Chapter 1
Man made punishment
While claims as to the universal nature of the law and its equal applicability across society have been challenged by many philosophers across the ages, theories of punishment have not been held up to the same scrutiny. Penal theory has, in the main, considered how society should rightfully and justifiably respond to an offending act but in the goal to develop regimes of penality there has been little reflection on the unequal distribution of power and agency within the societies in which practices of punishment operate. Liberal theories have considered the threat of punishment as a deterrent necessary for the maintenance of social order without questioning the nature of that order which is to be sustained and the manner in which it may be differently constituted for various social groups.

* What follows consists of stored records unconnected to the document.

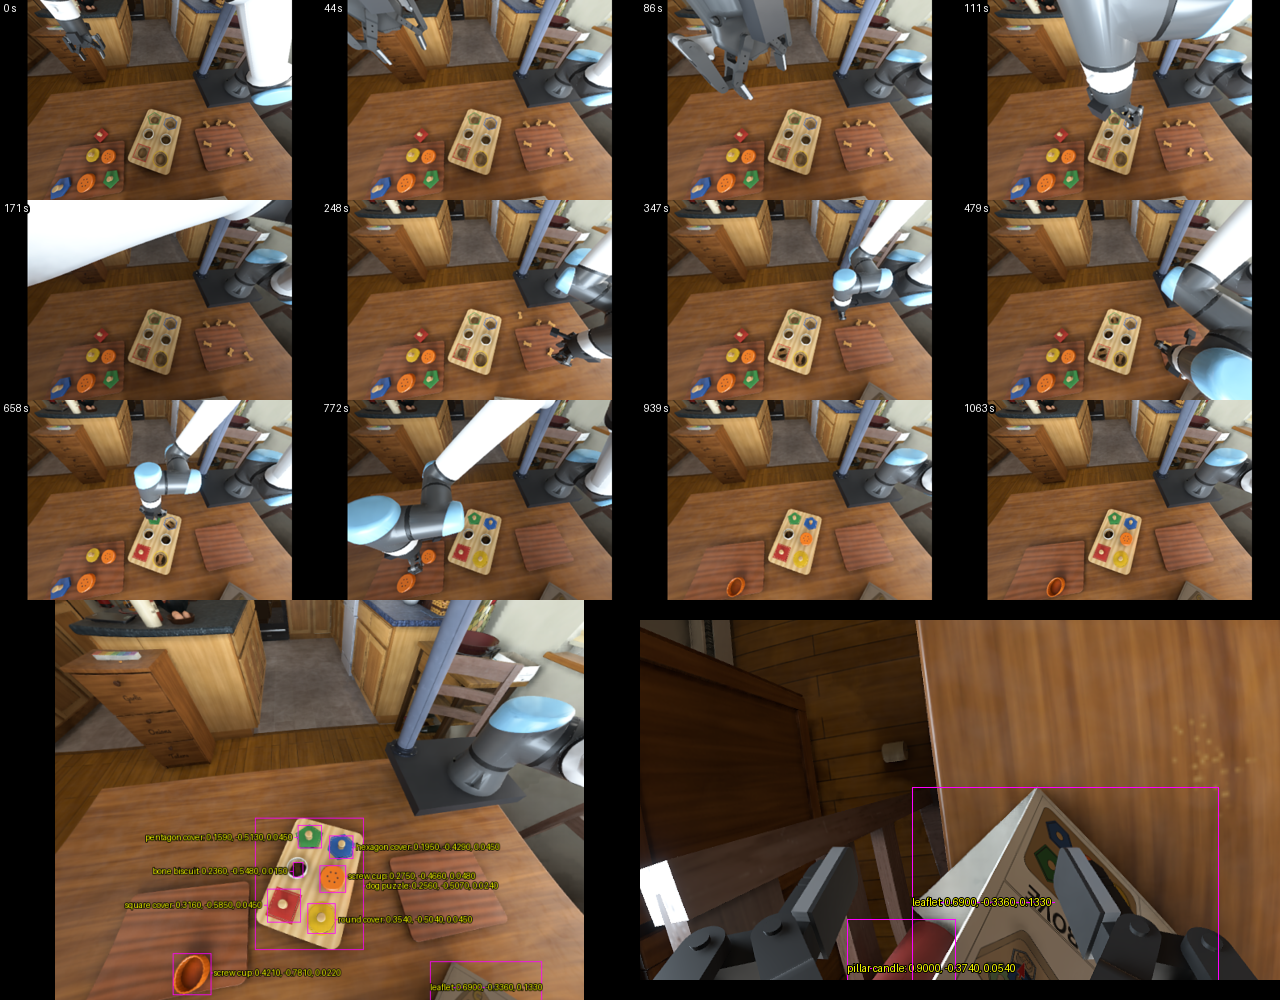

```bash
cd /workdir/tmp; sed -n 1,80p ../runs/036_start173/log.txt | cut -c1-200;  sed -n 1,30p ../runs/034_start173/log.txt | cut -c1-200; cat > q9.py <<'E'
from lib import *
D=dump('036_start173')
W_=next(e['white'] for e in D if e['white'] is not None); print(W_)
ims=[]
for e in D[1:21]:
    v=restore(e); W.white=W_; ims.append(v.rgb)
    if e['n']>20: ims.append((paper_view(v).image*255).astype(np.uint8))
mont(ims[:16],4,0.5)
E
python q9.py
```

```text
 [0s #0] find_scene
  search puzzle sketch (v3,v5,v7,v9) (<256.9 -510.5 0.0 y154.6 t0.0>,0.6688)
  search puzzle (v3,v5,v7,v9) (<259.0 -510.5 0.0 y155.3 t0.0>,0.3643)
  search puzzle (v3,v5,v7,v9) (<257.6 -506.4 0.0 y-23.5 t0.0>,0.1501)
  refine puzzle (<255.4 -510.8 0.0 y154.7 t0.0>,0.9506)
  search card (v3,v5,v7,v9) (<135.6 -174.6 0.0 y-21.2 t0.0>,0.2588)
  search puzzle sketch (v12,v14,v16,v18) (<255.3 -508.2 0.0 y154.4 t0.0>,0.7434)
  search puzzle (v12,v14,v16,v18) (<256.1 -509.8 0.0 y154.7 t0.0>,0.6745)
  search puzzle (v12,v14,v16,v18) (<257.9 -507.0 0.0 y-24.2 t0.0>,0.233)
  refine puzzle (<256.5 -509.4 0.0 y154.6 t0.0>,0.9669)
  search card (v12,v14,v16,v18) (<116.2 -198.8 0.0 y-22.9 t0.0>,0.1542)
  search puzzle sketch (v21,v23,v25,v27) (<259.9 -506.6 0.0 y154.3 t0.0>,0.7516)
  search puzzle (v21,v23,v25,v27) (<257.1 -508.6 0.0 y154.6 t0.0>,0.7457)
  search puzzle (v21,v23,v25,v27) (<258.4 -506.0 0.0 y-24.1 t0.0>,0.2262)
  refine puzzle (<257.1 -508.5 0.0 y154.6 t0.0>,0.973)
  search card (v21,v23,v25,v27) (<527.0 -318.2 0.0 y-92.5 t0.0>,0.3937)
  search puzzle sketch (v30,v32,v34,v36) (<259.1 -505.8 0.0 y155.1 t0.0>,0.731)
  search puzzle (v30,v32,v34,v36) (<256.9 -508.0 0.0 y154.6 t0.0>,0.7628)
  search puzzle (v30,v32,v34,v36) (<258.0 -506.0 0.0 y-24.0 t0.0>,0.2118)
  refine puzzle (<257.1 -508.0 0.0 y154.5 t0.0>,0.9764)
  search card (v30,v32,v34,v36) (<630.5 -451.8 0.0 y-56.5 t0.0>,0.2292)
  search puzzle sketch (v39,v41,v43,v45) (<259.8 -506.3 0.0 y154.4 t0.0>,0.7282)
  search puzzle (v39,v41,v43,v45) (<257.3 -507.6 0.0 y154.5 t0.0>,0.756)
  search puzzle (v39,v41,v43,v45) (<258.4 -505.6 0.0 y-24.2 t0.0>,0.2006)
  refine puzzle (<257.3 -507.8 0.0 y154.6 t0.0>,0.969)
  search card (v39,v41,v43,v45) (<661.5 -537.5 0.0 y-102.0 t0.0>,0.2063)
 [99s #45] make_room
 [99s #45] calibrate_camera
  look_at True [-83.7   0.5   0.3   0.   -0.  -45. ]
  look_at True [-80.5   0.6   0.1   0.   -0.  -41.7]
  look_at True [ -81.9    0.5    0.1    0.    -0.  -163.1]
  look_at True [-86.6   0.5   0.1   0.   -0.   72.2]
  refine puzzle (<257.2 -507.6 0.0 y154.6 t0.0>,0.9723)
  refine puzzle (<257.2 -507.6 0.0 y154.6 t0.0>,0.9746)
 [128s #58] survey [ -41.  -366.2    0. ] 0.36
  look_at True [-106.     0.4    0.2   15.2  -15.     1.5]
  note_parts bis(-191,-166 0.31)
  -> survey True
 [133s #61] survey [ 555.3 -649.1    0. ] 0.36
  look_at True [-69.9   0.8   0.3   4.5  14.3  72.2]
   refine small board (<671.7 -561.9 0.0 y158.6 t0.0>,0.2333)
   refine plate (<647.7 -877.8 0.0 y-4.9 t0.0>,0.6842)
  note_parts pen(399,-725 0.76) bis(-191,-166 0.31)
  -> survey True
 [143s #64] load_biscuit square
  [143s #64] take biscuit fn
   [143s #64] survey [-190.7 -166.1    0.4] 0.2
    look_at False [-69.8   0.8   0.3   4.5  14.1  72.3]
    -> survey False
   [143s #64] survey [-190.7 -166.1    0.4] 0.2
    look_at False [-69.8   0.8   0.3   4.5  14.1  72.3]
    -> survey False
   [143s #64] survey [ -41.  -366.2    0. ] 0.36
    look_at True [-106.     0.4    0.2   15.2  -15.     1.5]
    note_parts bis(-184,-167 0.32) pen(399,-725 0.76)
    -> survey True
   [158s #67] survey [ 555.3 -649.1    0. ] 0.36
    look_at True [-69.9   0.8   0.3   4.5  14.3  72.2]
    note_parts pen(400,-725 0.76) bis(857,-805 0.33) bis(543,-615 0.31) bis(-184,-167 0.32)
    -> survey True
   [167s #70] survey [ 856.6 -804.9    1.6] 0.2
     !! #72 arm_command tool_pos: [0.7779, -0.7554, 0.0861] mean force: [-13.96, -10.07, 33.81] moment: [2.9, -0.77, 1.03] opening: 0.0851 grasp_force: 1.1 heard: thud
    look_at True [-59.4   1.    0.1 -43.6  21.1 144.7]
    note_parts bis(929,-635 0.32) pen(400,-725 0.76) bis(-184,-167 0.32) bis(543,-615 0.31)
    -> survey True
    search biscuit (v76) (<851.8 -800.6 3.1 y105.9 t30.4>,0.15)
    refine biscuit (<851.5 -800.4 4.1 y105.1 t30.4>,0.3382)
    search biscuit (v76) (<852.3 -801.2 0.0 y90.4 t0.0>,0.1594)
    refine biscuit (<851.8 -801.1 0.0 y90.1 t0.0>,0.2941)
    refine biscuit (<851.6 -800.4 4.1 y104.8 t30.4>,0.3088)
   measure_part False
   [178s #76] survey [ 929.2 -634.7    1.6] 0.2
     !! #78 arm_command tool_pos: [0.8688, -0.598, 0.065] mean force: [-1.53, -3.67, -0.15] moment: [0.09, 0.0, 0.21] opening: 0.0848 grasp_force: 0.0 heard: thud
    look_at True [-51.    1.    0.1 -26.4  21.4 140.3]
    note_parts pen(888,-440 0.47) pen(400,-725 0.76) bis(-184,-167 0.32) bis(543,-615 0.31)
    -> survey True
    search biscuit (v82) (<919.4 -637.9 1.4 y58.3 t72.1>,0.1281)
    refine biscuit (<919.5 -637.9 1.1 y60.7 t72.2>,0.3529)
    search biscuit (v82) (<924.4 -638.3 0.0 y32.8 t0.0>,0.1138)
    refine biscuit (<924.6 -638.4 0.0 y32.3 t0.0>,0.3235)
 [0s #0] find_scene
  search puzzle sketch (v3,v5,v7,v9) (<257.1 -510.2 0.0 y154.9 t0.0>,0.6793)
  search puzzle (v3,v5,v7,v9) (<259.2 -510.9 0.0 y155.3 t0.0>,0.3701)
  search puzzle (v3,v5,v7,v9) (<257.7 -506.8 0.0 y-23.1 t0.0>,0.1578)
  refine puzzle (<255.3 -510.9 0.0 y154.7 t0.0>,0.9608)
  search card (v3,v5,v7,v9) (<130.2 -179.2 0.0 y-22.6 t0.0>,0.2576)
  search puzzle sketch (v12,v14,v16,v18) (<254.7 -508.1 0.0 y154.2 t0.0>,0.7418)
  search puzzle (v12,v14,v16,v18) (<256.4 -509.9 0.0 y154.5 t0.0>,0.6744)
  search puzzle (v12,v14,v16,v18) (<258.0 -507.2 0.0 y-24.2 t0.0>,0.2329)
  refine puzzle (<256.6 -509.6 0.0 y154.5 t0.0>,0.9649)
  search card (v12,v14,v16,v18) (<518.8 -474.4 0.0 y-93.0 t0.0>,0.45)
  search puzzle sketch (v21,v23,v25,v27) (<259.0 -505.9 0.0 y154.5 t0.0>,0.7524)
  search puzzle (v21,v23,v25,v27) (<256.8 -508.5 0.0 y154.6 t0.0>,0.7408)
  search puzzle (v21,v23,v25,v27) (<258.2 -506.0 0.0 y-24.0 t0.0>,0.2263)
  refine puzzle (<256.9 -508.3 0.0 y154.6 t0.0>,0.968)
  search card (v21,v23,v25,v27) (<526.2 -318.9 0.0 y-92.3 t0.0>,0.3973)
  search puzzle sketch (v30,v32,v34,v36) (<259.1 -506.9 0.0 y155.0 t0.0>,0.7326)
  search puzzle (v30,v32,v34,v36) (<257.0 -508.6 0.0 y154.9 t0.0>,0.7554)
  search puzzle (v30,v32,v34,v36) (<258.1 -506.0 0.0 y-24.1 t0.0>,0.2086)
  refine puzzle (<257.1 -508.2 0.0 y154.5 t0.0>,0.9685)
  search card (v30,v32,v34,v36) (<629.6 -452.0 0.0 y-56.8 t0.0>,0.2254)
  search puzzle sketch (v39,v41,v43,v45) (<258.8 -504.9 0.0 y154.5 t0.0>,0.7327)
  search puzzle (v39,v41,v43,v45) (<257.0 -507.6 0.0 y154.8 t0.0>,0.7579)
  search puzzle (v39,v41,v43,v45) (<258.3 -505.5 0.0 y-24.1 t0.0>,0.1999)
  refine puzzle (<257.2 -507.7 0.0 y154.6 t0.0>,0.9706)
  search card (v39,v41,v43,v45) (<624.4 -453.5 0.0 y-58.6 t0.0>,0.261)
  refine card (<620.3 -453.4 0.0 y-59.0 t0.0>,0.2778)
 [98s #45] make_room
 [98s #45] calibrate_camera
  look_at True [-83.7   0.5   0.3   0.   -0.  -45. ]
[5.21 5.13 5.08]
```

Retributive practices have based their argument on a moral judgement, that punishment is a justified response to a wrongdoing which should reflect the harm of the crime committed, without a consideration of the ways in which morality is both differently applied and policed across society. While the nature of and rationalisations for punishment have undergone significant paradigmatic shifts over the centuries, each system has been considered as germane to all members of the society in which it has been applied and considered as the most apposite method through which all those who have been wronged can be afforded some sort of redress. There has been little room in these different conceptions of punishment and its utility for a consideration as to how practices of punishment may be differentially experienced or understood by the law-breaker themself, or indeed as to how punishment may be more or less effective for different social groups. The rules and justifications for different models of punishment have been considered as universal systems which should be applied to all.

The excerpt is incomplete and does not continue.